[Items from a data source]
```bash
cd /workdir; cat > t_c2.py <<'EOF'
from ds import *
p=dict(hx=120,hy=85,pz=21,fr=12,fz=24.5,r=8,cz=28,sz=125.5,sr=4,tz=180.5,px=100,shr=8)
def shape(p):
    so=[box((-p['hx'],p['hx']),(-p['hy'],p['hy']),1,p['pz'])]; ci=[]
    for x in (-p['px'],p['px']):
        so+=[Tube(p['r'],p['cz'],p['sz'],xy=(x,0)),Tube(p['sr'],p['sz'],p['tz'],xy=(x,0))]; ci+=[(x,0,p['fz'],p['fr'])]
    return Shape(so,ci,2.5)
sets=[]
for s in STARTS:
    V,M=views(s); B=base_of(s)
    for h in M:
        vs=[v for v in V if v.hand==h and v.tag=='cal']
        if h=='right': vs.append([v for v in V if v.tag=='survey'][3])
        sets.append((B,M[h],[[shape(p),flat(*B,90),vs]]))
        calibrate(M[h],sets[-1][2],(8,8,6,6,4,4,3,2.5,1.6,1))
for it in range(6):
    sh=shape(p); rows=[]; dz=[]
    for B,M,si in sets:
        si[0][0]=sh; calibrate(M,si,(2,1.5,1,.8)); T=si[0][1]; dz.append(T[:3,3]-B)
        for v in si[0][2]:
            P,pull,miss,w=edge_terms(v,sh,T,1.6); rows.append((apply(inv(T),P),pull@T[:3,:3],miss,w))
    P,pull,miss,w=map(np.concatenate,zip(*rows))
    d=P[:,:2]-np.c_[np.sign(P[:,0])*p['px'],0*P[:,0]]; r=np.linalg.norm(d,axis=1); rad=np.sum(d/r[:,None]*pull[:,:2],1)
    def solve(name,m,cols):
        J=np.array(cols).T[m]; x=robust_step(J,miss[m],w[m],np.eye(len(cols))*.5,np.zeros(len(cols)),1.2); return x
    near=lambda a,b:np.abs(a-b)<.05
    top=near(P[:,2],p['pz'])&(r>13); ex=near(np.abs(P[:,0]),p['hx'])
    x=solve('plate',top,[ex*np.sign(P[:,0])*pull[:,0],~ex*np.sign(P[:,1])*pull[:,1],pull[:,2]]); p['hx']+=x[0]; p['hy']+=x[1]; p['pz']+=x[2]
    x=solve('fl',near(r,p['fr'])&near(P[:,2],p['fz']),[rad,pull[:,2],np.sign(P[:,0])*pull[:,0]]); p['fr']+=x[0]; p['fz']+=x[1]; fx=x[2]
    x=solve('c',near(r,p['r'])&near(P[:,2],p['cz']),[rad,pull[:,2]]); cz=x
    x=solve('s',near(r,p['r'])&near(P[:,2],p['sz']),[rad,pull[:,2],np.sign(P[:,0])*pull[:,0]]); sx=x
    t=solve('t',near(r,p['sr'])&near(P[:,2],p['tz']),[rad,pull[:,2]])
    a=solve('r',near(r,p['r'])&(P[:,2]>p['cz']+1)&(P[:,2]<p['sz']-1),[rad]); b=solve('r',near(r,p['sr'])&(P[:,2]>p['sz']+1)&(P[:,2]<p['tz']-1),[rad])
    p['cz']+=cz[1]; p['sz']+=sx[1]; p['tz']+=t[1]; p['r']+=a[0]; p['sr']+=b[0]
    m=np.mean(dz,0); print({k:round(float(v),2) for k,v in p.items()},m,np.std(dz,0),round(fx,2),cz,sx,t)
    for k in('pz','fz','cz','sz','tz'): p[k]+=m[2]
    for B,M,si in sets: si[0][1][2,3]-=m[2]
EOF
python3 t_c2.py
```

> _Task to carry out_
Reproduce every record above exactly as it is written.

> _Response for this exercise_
```bash
cd /workdir; cat > t_c2.py <<'EOF'
from ds import *
p=dict(hx=120,hy=85,pz=21,fr=12,fz=24.5,r=8,cz=28,sz=125.5,sr=4,tz=180.5,px=100,shr=8)
def shape(p):
    so=[box((-p['hx'],p['hx']),(-p['hy'],p['hy']),1,p['pz'])]; ci=[]
    for x in (-p['px'],p['px']):
        so+=[Tube(p['r'],p['cz'],p['sz'],xy=(x,0)),Tube(p['sr'],p['sz'],p['tz'],xy=(x,0))]; ci+=[(x,0,p['fz'],p['fr'])]
    return Shape(so,ci,2.5)
sets=[]
for s in STARTS:
    V,M=views(s); B=base_of(s)
    for h in M:
        vs=[v for v in V if v.hand==h and v.tag=='cal']
        if h=='right': vs.append([v for v in V if v.tag=='survey'][3])
        sets.append((B,M[h],[[shape(p),flat(*B,90),vs]]))
        calibrate(M[h],sets[-1][2],(8,8,6,6,4,4,3,2.5,1.6,1))
for it in range(6):
    sh=shape(p); rows=[]; dz=[]
    for B,M,si in sets:
        si[0][0]=sh; calibrate(M,si,(2,1.5,1,.8)); T=si[0][1]; dz.append(T[:3,3]-B)
        for v in si[0][2]:
            P,pull,miss,w=edge_terms(v,sh,T,1.6); rows.append((apply(inv(T),P),pull@T[:3,:3],miss,w))
    P,pull,miss,w=map(np.concatenate,zip(*rows))
    d=P[:,:2]-np.c_[np.sign(P[:,0])*p['px'],0*P[:,0]]; r=np.linalg.norm(d,axis=1); rad=np.sum(d/r[:,None]*pull[:,:2],1)
    def solve(name,m,cols):
        J=np.array(cols).T[m]; x=robust_step(J,miss[m],w[m],np.eye(len(cols))*.5,np.zeros(len(cols)),1.2); return x
    near=lambda a,b:np.abs(a-b)<.05
    top=near(P[:,2],p['pz'])&(r>13); ex=near(np.abs(P[:,0]),p['hx'])
    x=solve('plate',top,[ex*np.sign(P[:,0])*pull[:,0],~ex*np.sign(P[:,1])*pull[:,1],pull[:,2]]); p['hx']+=x[0]; p['hy']+=x[1]; p['pz']+=x[2]
    x=solve('fl',near(r,p['fr'])&near(P[:,2],p['fz']),[rad,pull[:,2],np.sign(P[:,0])*pull[:,0]]); p['fr']+=x[0]; p['fz']+=x[1]; fx=x[2]
    x=solve('c',near(r,p['r'])&near(P[:,2],p['cz']),[rad,pull[:,2]]); cz=x
    x=solve('s',near(r,p['r'])&near(P[:,2],p['sz']),[rad,pull[:,2],np.sign(P[:,0])*pull[:,0]]); sx=x
    t=solve('t',near(r,p['sr'])&near(P[:,2],p['tz']),[rad,pull[:,2]])
    a=solve('r',near(r,p['r'])&(P[:,2]>p['cz']+1)&(P[:,2]<p['sz']-1),[rad]); b=solve('r',near(r,p['sr'])&(P[:,2]>p['sz']+1)&(P[:,2]<p['tz']-1),[rad])
    p['cz']+=cz[1]; p['sz']+=sx[1]; p['tz']+=t[1]; p['r']+=a[0]; p['sr']+=b[0]
    m=np.mean(dz,0); print({k:round(float(v),2) for k,v in p.items()},m,np.std(dz,0),round(fx,2),cz,sx,t)
    for k in('pz','fz','cz','sz','tz'): p[k]+=m[2]
    for B,M,si in sets: si[0][1][2,3]-=m[2]
EOF
python3 t_c2.py
```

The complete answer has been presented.